A Doctor of Philosophy, Doctor of History, Colonel General (1986), Volkogonov was the head of the Institute of Military History at the Ministry of Defense of the Soviet Union between 1988 and 1991. He was director of the arm of the Soviet military concerned with "psychological warfare", writing a manual on this subject for Soviet forces (The Psychological War). He also presided over a number of governmental and presidential committees.

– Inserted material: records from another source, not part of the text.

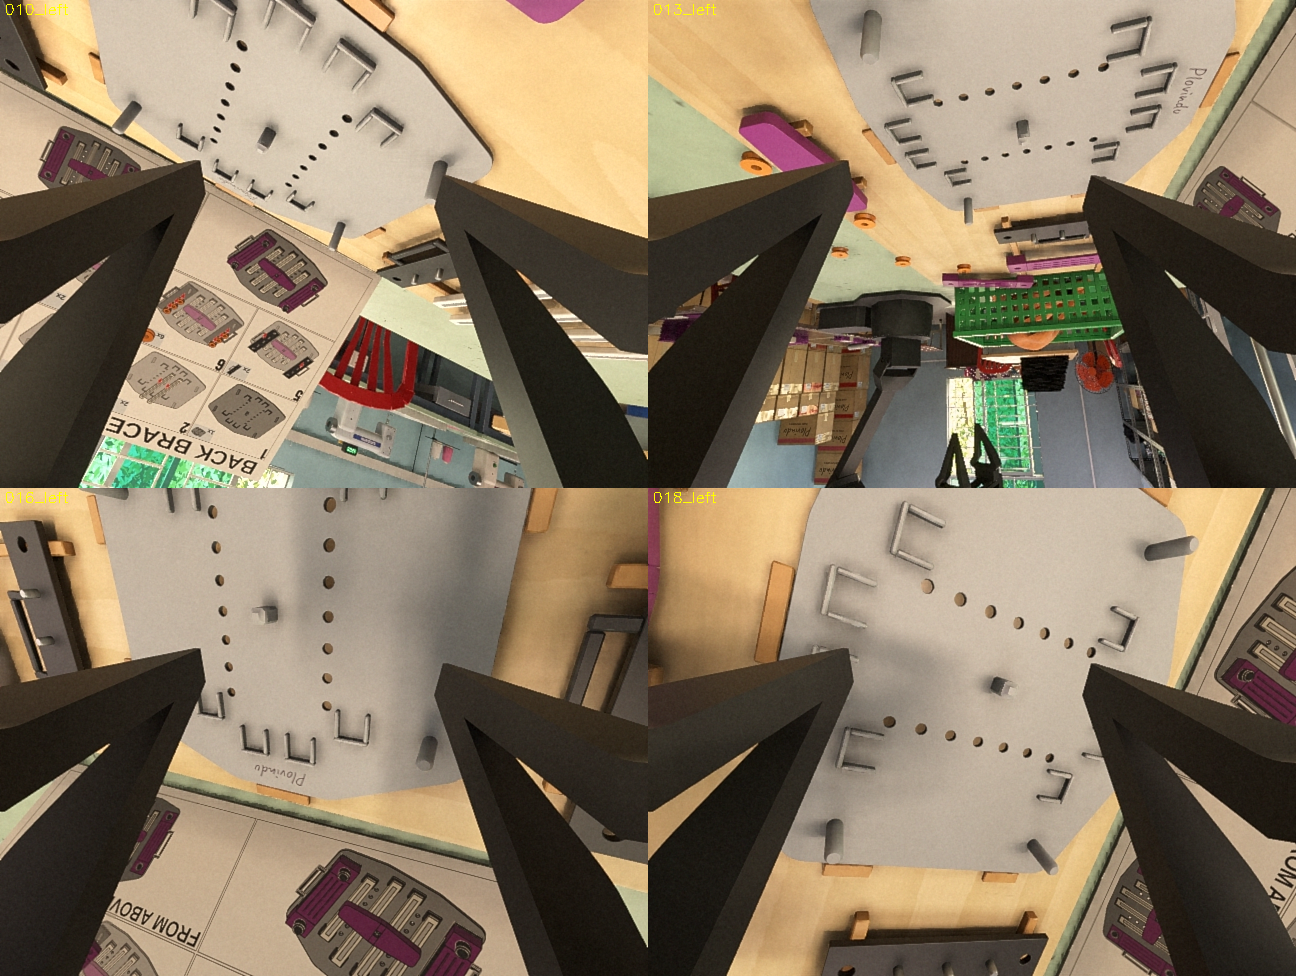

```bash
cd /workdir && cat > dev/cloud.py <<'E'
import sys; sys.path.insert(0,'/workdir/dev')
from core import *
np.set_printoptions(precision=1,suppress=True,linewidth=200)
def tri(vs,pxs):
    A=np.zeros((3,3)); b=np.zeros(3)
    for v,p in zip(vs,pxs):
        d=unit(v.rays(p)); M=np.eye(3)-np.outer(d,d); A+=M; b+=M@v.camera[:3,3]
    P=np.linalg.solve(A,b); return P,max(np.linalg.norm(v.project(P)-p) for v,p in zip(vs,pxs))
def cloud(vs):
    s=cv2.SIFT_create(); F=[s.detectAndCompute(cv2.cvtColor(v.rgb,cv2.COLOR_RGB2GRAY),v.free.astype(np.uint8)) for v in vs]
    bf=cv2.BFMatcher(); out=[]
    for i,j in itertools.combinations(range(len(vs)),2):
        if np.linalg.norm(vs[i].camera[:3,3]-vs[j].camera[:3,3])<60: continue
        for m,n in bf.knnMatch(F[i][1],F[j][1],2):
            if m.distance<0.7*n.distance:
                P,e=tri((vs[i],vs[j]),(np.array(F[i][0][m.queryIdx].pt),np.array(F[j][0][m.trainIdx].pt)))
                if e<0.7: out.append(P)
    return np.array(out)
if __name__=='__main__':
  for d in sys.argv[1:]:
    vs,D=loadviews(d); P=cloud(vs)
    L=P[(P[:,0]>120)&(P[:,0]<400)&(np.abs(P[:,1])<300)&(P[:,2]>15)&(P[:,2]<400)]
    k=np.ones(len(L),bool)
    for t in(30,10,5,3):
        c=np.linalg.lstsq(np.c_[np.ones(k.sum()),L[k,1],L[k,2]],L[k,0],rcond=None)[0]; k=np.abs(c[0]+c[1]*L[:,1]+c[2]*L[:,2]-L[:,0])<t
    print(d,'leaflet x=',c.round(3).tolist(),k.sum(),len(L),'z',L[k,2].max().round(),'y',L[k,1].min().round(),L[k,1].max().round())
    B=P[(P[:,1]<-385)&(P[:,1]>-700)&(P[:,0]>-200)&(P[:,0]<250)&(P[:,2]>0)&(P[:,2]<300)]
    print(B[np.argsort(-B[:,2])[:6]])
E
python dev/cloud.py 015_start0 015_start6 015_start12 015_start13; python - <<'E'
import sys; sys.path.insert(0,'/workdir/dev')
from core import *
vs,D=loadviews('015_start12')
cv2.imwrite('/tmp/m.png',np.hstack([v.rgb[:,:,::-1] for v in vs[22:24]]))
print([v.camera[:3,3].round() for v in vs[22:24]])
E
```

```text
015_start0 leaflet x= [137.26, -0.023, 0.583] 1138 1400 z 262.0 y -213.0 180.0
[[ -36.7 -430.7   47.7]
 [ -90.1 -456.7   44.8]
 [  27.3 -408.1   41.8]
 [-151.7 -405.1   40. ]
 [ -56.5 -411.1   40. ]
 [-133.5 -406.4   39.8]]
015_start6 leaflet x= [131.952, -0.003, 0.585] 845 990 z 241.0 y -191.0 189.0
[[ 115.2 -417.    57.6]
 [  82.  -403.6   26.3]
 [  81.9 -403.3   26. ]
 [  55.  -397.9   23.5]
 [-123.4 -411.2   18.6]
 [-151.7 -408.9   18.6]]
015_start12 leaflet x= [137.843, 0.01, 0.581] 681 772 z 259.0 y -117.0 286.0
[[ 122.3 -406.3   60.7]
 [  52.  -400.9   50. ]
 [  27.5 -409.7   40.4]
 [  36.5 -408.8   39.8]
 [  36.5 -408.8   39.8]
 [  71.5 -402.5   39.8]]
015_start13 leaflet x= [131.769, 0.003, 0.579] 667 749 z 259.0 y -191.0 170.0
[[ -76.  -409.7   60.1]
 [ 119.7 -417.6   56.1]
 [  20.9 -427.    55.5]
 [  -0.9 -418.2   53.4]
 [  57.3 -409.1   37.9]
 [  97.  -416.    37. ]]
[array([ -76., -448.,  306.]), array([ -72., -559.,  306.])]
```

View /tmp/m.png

Long known in Western military circles as one of the hardest of hard-liners, Volkogonov began, by the middle of Leonid Brezhnev's rule, to have serious doubts about the Soviet regime. At first these only concerned Joseph Stalin, whose purges led to the deaths of both of Volkogonov's parents. He spent nearly twenty years compiling a revisionist (by Soviet standards) biography. Though he forthrightly described Stalin's alleged crimes, he remained an admirer of Vladimir Lenin and (following the Nikita Khrushchev line) believed that Stalinism was a perversion of true Leninism. (His views on Lenin changed after he went back into the archives to do his biography of Lenin. It was then that he read that Lenin too had murdered thousands of his opponents.) That his book would be controversial was obvious to others, especially his superior, to whom he showed the book once it was completed. After reading "Joseph Stalin" he told Volkogonov that he was, in effect, attacking not just Stalin but also Lenin. Volkogonov's wife also begged him not to publish the book and he did hold it back for a time, fearful of the consequences. Once the book was published, these consequences were not slow in coming. He was fired in 1991 from his job as director of the Institute of Military History at the Ministry of Defense of the USSR by Mikhail Gorbachev.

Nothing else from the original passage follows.